Nada de eso va a ocurrir y menos en un contexto europeo y español en el que hurgar en heridas sin cerrar y reactivar la peor memoria puede traer réditos electorales y servir además para aplazar de nuevo la revisión de la España ideológica, sectaria y sin hacer, que tanto dolor y tanta violencia ha generado desde hace cinco siglos. Hace cuarenta años tuvimos una oportunidad y la perdimos; hoy tenemos una nueva oportunidad y la perderemos también. Ese aplazamiento es la historia misma de España: ese aplazamiento es un incendio y una llamada a los incendiarios.

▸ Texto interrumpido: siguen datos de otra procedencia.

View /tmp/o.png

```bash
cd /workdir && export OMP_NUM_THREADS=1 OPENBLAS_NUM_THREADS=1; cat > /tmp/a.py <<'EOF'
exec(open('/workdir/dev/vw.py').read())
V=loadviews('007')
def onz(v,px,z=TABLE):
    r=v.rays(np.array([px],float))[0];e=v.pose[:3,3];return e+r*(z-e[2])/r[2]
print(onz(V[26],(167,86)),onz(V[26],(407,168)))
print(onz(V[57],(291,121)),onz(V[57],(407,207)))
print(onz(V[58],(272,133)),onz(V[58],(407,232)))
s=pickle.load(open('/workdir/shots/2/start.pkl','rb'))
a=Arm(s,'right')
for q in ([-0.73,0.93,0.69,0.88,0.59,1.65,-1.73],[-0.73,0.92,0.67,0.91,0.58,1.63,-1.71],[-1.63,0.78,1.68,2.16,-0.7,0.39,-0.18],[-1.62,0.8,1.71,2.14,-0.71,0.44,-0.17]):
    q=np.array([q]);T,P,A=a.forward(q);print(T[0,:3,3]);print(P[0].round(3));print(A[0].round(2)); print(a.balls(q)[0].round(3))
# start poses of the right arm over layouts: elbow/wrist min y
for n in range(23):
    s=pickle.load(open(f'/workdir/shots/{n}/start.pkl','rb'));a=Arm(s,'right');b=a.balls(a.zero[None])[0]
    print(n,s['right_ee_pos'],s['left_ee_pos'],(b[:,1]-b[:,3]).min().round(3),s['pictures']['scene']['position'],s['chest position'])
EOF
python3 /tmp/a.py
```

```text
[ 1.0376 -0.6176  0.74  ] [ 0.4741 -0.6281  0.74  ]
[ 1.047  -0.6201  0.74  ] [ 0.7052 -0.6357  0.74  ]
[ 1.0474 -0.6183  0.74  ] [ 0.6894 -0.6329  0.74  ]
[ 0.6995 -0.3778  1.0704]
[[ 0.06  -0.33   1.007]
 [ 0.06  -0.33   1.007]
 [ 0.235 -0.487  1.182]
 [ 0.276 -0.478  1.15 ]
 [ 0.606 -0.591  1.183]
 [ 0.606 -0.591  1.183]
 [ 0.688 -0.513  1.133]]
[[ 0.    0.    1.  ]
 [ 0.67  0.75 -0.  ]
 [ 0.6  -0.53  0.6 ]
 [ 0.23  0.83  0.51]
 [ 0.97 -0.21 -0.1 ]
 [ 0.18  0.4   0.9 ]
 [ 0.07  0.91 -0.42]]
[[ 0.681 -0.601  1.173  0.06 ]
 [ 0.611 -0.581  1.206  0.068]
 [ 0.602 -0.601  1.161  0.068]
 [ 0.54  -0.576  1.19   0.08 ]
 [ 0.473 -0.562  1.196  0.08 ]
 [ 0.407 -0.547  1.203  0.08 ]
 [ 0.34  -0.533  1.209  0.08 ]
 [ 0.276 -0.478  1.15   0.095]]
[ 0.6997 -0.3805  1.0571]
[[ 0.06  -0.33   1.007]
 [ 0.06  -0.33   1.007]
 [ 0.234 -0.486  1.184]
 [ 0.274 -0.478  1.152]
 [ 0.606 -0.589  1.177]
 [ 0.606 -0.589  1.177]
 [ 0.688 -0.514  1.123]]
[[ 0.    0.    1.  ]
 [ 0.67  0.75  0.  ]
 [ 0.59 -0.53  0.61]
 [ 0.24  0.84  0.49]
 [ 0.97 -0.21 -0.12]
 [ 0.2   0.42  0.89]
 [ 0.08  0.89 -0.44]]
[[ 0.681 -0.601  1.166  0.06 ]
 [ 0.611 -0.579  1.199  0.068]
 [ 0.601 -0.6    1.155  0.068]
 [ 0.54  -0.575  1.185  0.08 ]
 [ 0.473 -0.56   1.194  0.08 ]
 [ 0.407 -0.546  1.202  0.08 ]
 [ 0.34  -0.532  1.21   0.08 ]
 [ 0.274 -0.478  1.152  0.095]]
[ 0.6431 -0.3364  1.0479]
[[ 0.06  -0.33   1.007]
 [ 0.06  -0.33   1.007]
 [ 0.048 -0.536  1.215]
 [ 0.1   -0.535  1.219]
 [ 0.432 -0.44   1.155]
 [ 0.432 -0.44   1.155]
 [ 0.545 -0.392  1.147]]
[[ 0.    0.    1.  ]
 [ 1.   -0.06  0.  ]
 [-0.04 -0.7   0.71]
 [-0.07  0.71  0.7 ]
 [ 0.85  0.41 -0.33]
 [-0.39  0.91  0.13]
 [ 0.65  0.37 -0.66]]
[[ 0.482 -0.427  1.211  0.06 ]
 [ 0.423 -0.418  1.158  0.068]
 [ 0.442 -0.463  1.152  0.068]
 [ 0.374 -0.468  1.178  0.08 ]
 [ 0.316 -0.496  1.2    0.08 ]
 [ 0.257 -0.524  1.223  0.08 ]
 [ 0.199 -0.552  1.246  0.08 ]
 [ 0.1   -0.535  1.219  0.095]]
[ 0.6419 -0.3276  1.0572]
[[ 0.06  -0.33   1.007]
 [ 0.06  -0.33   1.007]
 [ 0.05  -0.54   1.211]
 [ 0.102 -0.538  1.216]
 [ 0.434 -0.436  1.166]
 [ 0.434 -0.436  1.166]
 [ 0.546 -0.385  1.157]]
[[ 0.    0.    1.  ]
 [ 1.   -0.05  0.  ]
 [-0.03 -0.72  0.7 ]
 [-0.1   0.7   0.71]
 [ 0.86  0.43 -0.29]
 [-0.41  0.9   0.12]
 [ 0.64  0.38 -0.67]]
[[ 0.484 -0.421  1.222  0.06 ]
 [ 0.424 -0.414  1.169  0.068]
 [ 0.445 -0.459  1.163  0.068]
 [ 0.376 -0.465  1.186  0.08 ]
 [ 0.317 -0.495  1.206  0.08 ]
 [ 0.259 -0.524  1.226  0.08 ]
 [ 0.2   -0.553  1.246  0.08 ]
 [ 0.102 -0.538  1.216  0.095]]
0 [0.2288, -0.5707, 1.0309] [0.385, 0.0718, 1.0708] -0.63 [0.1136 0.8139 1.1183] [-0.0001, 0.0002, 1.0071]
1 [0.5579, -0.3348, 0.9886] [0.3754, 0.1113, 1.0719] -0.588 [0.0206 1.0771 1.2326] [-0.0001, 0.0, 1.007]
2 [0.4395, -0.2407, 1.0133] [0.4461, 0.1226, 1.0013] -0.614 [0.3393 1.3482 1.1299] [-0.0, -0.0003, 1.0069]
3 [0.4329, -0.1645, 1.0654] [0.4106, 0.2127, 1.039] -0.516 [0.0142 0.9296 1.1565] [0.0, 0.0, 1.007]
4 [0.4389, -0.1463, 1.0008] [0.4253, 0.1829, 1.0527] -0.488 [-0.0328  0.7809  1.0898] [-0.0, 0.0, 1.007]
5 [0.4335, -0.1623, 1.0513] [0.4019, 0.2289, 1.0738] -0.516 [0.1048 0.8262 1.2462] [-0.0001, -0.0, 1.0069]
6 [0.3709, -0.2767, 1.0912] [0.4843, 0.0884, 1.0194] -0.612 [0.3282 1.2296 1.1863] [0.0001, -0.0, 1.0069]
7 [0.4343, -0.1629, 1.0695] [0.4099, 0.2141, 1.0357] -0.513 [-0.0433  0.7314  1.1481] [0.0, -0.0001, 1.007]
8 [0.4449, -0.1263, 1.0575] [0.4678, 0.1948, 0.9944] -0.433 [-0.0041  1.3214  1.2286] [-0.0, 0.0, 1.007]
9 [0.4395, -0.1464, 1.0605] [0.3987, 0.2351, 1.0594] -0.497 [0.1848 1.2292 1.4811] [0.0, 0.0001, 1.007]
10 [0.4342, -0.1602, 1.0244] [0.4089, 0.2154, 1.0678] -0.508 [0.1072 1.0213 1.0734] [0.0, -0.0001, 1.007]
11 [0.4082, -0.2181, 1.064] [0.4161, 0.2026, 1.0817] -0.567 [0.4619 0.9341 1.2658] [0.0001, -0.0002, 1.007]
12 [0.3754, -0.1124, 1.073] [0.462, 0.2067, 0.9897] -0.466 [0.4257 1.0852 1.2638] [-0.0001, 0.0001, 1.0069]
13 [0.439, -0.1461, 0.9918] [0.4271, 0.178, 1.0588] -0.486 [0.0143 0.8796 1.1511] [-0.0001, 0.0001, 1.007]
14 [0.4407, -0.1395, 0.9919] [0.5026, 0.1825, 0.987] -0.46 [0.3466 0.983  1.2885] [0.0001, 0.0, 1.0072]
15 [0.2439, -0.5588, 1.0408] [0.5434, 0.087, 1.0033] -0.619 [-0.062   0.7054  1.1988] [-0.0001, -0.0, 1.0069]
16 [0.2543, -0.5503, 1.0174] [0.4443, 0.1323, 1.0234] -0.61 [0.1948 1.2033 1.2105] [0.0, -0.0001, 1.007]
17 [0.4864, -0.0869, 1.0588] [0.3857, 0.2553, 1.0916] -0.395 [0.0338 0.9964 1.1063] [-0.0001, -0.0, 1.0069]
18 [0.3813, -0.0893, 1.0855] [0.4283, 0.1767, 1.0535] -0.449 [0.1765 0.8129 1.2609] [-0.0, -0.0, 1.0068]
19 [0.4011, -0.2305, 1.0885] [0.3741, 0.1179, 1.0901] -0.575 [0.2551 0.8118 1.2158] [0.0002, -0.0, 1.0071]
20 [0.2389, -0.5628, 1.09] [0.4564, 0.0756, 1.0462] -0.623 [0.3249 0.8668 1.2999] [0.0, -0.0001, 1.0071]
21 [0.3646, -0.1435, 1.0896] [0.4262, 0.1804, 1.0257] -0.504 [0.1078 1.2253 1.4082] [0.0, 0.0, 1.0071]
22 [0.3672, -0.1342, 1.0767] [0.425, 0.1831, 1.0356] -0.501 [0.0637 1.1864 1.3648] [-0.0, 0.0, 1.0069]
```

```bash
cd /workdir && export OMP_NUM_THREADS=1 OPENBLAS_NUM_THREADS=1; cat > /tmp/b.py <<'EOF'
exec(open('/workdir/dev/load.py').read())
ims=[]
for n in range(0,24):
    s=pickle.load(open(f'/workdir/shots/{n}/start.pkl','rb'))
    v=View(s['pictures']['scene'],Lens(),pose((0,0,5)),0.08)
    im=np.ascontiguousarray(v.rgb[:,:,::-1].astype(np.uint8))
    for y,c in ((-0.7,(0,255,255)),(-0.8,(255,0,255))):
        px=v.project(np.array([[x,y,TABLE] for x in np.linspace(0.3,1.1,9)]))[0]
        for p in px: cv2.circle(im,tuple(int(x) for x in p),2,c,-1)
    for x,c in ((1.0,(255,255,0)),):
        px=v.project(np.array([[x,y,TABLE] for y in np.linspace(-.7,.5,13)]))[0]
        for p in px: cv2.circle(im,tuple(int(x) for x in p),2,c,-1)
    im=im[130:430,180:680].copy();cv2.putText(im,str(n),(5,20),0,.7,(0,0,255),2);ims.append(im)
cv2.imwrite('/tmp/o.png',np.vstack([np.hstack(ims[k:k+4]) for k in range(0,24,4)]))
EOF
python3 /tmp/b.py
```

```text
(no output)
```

El asunto, en definitiva, no es desenterrar de las cunetas a las víctimas del franquismo. El asunto es enterrar a Franco. Hay que enterrarlo de una vez. Está vivo en el Valle de los Caídos y por eso hay que sacarlo de ahí; y está vivo en las cabezas y ademanes de la derecha política y por eso es la derecha la que tiene que matarlo y enterrarlo para siempre. Mientras Franco esté vivo no se le puede enterrar en ninguna parte. Mientras Franco esté vivo no se podrá desenterrar y olvidar del todo a sus víctimas. Creo que la mayoría social de este país -todavía hoy, mañana no sé- estaría dispuesta a ayudar en esta tarea: enterrar a Franco para normalizar el país, desenterrar a sus víctimas para que dejen de ser un remordimiento colectivo -y pasen a ser un asunto privado- y promover un olvido social compartido sobre el que pueda fundarse una España plurinacional en la que, sin riendas en el Estado, quepan incluso los nostálgicos de Franco y los de Stalin. Para esta tarea necesitaríamos algo más que la benevolencia de un pueblo olvidadizo: necesitaríamos una derecha realmente democrática y unos medios de comunicación realmente independendientes. Franco sigue vivo. ¿No es absurdo discutir acerca de dónde lo vamos a enterrar?